在GT和递进式免疫的框架下，诱导bNAb前体细胞活化是非常重要的第一步，接下来，研究人员想探究这群激活的前体细胞是否能被加强免疫原（booster）进一步诱导成熟。已有研究发现在许多加强免疫的模型中，被booster激活进入GC的大部分是新生的前体B细胞，即使一些之前被初次免疫（prime）激活诱导产生的记忆B细胞能够被再度活化，这种被召唤的记忆B细胞大多能很快分化出浆细胞分泌抗体，但是他们似乎不太容易再次进入GC进行新一轮的迭代进化，这会给后续HIV bNAb前体细胞的持续成熟带来很大的困难。为了探究那些原先被激活的前体细胞能否进一步被诱导成熟，接下来研究人员设计了booster B11 和 B16。相比较N332-GT5 初次免疫原，这些boosters在V3-glycan表位有更少的人为突变，并且在N133 或者N137位点引入了glycan修饰，因此他们更接近原始ENV免疫原。接着研究人员将移植了CD45.2⁺ BG18^gH的CD45.1⁺受体小鼠进行N332-GT5蛋白初次免疫，然后进行B11或者B16蛋白的加强免疫，于第65天进行流式检测。相比较只进行N332-GT5初次免疫，进行booster免疫后，研究人员能发现相对更多的CD45.2⁺ BG18^gH细胞在GC里面被持续活化，他们的突变率持续增长，并且加强免疫后，这些BG18^gH细胞对于booster的亲和力也是增加的。

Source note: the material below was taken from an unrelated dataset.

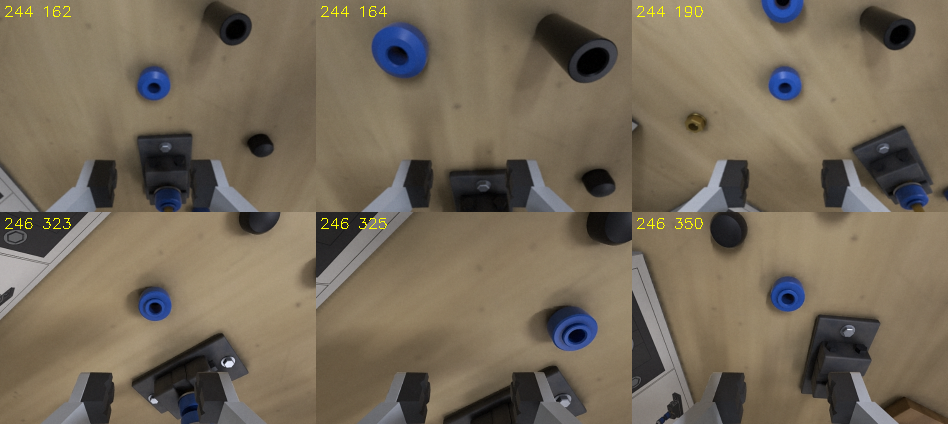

之后结构生物学手段显示一些通过BG18^gH BCR突变序列（第 77天）衍生的抗体与booster B11和B16结合模式类似于成熟的BG18抗体结合原始样ENV蛋白BG505-MD39，提示这些加强免疫原能够进一步诱导BG18 bNAb前体细胞在正确的路径上持续成熟。

mRNA-LNP疫苗在SARS-CoV2大流行期间展现了非常好的效果，为新生代疫苗研发提供了一个强有力的手段。为了探究基于mRNA-LNP平台设计的N332-GT5免疫原是否同样有效，研究人员使用了BG18^gH的小鼠模型检测了由Moderna制备的N332-GT5 mRNA-LNP的免疫原性，发现类似于N332-GT5 蛋白，mRNA免疫原同样能高效激活BG18^gH 细胞，指导他们的BCR进化和亲和力成熟，显示N332-GT5 mRNA能够复刻其蛋白的免疫原性。紧接着研究人员探究了同样制备成mRNA-LNP形式B11和B16免疫原，并对BG18^gH细胞移植模型进行了mRNA免疫原prime-boost的免疫流程，发现大量的BG18^gH细胞能够在GC里面持续驻留可长达78天。与蛋白加强免疫原类似，B11和B16 mRNA boosters能够持续增加BG18^gH细胞的BCR突变率，提高他们对加强免疫原的亲和力，甚至比对应的蛋白booster更高。最后研究人员表达了一些基于BG18^gH突变的BCR序列（第78天）衍生的抗体进行了体外假病毒中和能力（neutralization）检测，发现他们已经能有效中和一些中间型类原始病毒，但是与成熟的BG18 bNAb相比，他们并不能中和完全原始型毒株，提示这些BG18前体细胞尚需更多的中间型boosters进一步诱导直至完全成熟。

总之这篇研究进一步为GT 和递进式免疫策略在HIV疫苗开发上的可行性提供了证据，同时文章发现基于mRNA-LNP平台对免疫原进行包装提高了潜在的HIV疫苗开发的有效性。另外文章中指出的这种在连续免疫路径中作用的靶细胞是传统意义上大家所认为的通过迭代召回GC进行成熟的记忆B细胞，还是一直在GC中驻留的前体B细胞，或将引发领域内对于B 细胞基本生物学特性的进一步思考。同时另一篇背靠背文章【1】表明N332-GT5蛋白免疫原在恒河猴（rhesus macaques）中能同样高效激活类似BG18的bNAb前体细胞。此外，在Science Immunology【2】和Science Translational Medicine【3】同时上线的文章报道了依托mRNA-LNP 递送系统，设计的疫苗对ENV 另一个表位CD4 binding site（CD4bs）同样有效。

为了更有效传递本研究的核心发现，艺术家协助设计了一幅插画来表达这项研究所披露的主要信息，插画设计灵感来源于传统装饰图案——双龙戏珠。龙身中有很多mRNA碱基进行局部自身配对形成的环装结构代表N332-GT5，B11和B16 mRNA-LNP免疫原；凤凰的身体由类似ENV蛋白三聚体组成，代表mRNA对应的蛋白质免疫原；珍珠代表bNAb 前体细胞。龙和凤凰迸射出火焰煅烧这枚珍珠，寓意免疫原在指导HIV bNAb前体细胞进化成熟；同时在传统意义上，龙被认为比凤凰有更强的力量，寓意mRNA-LNP的迭代免疫途径的效果会比蛋白免疫更好。